Pasuruan (beritajatim.com) – Setelah melewati beberapa tahapan, akhirnya Pemkab Pasuruan mendapatkan kucuran dana dari pemerintah pusat sebesar Rp 60 milyar untuk pembangunan di Pasar Wisata Cheng Hoo.
Relokasi ini nantinya akan menjadi grand desain yang akan menghubungkan beberapa fasilitas yang ada disekitarnya. Sehingga saat ini pihak Pemkab Pasuruan gencar melakukan sosialisasi kepada para pedagang kaki lima (PKL) Cheng Hoo. “Saat ini kami gencar melakukan sosialisasi untuk pedagang kaki lima di Cheng Hoo.

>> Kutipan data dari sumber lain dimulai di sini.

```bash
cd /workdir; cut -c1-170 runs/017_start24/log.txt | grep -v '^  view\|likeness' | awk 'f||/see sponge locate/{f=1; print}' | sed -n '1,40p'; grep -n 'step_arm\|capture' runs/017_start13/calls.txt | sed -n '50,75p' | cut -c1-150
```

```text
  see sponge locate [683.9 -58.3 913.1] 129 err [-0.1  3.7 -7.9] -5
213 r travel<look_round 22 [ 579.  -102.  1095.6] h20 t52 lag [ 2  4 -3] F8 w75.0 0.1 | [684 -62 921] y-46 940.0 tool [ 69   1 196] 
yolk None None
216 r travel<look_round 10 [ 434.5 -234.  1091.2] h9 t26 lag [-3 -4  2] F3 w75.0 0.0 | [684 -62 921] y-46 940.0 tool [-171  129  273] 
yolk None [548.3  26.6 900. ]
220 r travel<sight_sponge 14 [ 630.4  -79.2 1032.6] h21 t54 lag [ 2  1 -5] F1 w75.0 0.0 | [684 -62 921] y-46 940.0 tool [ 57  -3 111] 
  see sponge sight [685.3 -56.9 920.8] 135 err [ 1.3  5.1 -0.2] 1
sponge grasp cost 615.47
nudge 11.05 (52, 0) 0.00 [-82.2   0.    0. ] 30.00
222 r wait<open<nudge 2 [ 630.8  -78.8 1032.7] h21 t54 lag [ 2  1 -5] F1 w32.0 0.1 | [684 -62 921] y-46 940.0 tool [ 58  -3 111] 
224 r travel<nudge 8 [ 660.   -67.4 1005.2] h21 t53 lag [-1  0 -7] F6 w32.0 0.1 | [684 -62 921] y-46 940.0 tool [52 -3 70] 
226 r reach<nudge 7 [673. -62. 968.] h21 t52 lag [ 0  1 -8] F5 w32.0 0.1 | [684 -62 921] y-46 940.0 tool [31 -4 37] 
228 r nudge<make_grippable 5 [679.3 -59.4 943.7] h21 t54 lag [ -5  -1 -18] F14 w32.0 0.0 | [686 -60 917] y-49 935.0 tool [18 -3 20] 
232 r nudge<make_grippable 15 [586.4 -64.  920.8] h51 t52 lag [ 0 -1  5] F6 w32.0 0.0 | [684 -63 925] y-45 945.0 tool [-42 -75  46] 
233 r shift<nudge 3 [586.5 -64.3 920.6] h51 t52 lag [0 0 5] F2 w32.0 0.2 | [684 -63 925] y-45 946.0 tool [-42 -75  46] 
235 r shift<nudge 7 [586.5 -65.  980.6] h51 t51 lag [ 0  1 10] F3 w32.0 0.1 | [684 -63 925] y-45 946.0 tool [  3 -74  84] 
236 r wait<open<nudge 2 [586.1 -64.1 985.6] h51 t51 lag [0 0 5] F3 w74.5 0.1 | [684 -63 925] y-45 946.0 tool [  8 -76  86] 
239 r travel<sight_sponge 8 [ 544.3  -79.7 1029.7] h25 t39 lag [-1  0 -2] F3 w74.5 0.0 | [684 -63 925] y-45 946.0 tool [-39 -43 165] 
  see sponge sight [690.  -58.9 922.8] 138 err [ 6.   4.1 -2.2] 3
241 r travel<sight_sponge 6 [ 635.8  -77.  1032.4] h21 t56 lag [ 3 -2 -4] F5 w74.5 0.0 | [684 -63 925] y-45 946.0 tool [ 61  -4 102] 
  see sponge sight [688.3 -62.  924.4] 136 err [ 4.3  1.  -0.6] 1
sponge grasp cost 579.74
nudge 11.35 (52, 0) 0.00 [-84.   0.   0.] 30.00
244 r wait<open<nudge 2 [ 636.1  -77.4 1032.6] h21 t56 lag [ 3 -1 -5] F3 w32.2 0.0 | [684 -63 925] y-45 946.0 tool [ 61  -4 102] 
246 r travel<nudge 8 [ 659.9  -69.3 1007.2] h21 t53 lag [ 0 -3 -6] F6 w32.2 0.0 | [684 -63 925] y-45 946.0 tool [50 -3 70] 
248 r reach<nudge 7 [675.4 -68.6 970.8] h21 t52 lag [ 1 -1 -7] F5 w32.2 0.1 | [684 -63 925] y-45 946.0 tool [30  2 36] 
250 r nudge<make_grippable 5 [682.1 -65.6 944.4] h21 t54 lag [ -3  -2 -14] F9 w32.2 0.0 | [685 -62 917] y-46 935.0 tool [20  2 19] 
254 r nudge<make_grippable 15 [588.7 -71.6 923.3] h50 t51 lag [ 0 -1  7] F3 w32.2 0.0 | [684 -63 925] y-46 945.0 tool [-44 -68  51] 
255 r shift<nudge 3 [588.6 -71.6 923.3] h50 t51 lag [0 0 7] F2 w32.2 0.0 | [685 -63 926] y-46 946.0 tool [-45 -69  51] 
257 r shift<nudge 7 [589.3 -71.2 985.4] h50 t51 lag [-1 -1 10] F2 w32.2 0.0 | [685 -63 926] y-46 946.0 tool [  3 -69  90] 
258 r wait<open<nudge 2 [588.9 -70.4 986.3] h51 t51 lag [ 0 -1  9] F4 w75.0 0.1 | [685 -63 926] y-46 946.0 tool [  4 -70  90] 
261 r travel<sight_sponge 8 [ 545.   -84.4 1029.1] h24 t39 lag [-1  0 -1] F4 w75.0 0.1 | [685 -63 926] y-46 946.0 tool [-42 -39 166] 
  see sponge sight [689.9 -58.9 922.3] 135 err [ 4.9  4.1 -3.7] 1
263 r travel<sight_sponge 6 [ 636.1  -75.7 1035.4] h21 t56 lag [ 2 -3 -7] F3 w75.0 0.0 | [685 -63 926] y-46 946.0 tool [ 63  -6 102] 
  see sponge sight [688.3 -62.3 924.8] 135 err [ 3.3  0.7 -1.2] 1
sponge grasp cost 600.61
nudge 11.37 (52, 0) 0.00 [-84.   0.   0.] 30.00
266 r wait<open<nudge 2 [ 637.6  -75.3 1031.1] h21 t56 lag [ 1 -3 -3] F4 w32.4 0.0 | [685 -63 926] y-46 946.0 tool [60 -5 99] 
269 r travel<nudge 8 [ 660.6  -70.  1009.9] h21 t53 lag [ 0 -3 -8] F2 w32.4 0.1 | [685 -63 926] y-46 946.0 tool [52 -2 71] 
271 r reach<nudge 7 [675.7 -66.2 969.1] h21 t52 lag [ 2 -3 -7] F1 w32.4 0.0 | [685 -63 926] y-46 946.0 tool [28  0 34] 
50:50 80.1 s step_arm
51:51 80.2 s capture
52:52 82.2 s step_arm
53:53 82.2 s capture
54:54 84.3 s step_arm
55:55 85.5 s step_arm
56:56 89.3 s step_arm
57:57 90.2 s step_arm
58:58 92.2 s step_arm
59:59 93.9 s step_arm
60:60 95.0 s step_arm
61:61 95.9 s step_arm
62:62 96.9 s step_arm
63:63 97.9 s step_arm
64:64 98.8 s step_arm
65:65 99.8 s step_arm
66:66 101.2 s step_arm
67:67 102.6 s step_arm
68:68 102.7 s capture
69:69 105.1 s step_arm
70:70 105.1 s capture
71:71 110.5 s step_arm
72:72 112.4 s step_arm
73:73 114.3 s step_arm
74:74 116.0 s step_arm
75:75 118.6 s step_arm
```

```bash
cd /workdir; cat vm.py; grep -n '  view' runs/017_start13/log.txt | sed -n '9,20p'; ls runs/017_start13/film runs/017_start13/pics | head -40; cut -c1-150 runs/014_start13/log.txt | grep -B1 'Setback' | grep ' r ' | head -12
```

Hal ini kami lakukan agar tidak ada prasangka yang bukan-bukan,” kata Pj Bupati Pasuruan, Andriyanto.
Menurutnya, para PKL yang ada di Pasar Wisata Cheng Hoo ini akan dipindahkan saat dilakukan pembangunan. Dari jumlah PKL sebanyak 150, nantinya akan disusutkan menjadi 133 pedagang.
Para pedagang tersebut nantinya akan dipindah untuk sementara di wilayah tak jauh dari Pasar Wisata Cheng Hoo. “Kemungkinan nanti akan kami sediakan tempat di depan Cheng Hoo dan juga di wilayah terminal,” tambahnya.
Diketahui sebelumnya, Pj Bupati Pasuruan telah memaparkan pembangunan grand desain Cheng Hoo di pemerintah pusat. Grand desain ini nantinya akan menjadi salah satu icon dengan standart internasional.
Sehingga pengunjung yang datang akan terintegrasi satu sama lain, diantaranya yakni tempat parkir yang luas, terminal, dan juga Pasar Wisata Cheng Hoo sendiri. Selain memudahkan pengunjung, pembangunan ini nantinya akan lebih memperkenalkan produk lokal yang ada di Pasuruan. (ada/kun)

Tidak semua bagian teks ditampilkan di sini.